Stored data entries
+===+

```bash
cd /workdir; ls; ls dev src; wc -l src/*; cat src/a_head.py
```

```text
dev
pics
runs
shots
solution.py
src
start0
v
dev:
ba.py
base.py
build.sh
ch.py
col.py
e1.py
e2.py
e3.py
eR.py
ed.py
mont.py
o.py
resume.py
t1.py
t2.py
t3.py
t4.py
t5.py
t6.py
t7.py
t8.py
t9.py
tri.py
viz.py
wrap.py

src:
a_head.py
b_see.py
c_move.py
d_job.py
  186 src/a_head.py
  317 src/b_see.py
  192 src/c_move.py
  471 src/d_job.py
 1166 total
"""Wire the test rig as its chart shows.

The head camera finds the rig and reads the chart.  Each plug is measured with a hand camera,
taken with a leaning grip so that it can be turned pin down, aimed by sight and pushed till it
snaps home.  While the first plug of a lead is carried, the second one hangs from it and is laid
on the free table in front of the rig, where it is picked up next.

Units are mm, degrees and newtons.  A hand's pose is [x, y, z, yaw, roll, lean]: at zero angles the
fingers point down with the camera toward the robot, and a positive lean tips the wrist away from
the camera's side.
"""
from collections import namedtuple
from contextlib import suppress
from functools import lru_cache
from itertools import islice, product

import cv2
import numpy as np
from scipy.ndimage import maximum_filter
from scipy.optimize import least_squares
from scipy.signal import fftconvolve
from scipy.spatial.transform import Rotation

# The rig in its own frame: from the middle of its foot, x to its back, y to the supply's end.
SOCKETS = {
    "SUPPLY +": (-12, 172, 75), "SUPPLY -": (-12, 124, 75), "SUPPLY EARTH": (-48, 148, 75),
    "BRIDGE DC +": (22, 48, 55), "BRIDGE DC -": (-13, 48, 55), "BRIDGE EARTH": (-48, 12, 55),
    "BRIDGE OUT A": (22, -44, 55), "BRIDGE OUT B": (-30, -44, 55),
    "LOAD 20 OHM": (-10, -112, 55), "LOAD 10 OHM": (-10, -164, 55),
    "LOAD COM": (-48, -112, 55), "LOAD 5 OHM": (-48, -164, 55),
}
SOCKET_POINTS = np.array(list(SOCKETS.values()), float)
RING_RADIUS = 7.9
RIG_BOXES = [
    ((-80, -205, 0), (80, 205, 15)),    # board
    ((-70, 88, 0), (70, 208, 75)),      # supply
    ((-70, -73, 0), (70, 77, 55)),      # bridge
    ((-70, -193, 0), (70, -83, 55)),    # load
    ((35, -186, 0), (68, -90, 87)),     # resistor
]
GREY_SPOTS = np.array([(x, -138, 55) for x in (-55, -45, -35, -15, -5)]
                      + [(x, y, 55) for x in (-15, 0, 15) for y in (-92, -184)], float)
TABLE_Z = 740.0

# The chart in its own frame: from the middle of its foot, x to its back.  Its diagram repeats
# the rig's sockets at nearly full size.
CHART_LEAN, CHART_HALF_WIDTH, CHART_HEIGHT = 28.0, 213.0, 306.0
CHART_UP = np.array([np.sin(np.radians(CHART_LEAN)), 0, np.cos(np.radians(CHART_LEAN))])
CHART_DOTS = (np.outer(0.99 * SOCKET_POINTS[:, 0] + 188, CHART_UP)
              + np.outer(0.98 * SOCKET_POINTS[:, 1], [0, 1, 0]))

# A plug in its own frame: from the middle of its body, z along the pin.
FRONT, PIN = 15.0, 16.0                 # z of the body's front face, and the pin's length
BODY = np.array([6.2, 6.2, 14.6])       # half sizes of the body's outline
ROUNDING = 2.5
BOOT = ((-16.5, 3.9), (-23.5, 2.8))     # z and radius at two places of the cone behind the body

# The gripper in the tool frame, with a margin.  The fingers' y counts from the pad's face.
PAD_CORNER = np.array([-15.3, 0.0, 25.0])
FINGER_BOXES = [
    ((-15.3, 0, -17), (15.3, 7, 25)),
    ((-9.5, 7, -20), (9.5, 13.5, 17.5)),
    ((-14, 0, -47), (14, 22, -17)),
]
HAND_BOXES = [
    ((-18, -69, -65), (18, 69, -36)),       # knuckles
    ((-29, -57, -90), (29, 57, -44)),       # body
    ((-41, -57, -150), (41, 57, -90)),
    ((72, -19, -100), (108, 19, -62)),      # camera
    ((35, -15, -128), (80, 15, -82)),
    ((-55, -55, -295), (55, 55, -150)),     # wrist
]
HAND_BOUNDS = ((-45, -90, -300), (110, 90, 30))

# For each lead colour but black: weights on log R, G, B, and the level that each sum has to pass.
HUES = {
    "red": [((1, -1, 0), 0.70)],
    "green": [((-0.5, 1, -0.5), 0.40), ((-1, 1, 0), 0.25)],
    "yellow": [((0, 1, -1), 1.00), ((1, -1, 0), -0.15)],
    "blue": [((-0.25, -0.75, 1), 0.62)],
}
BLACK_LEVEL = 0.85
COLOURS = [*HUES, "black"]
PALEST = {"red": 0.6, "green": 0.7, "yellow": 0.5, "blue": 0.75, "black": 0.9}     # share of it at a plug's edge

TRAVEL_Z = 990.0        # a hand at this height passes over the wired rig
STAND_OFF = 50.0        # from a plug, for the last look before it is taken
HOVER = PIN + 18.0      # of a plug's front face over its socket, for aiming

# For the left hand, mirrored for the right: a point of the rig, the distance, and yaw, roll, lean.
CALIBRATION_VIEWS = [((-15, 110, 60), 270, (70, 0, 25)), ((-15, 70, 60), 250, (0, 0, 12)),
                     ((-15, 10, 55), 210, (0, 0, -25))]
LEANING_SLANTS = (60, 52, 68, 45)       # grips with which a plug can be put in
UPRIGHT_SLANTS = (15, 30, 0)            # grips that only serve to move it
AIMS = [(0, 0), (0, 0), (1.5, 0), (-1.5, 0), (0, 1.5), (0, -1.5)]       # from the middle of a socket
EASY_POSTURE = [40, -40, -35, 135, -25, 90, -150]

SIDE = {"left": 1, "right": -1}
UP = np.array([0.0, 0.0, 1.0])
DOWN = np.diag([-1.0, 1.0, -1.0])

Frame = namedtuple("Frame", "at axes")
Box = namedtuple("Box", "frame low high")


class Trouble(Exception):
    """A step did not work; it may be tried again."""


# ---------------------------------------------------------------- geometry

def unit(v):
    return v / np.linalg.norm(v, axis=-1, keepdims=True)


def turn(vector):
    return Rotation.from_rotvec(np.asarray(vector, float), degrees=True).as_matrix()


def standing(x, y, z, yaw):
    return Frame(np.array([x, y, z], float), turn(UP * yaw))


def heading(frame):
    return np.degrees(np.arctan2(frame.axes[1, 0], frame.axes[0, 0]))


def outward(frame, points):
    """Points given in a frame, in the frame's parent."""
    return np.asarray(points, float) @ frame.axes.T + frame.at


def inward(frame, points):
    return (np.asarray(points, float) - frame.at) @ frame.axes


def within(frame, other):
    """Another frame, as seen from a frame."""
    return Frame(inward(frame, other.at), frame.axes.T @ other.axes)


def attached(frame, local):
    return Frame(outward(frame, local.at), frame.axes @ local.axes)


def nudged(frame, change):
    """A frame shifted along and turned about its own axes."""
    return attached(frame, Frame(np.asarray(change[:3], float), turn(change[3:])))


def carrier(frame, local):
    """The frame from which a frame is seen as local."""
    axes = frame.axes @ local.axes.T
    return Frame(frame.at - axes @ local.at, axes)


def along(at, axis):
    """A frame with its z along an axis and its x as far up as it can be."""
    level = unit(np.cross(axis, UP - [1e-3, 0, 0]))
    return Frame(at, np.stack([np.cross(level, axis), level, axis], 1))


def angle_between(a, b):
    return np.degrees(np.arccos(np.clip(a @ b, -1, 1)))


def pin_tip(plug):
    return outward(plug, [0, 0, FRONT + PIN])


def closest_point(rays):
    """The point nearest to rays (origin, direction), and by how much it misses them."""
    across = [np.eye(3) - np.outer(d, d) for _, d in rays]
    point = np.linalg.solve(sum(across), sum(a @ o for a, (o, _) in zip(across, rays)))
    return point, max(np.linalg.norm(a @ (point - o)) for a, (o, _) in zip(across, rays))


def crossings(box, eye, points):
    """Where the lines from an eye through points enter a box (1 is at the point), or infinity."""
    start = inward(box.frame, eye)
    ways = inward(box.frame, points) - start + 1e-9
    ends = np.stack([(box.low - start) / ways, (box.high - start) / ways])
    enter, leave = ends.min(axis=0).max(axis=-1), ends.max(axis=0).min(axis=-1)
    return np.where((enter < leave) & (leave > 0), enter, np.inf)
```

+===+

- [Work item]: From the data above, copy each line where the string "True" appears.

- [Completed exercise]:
    return v / np.linalg.norm(v, axis=-1, keepdims=True)
    return Rotation.from_rotvec(np.asarray(vector, float), degrees=True).as_matrix()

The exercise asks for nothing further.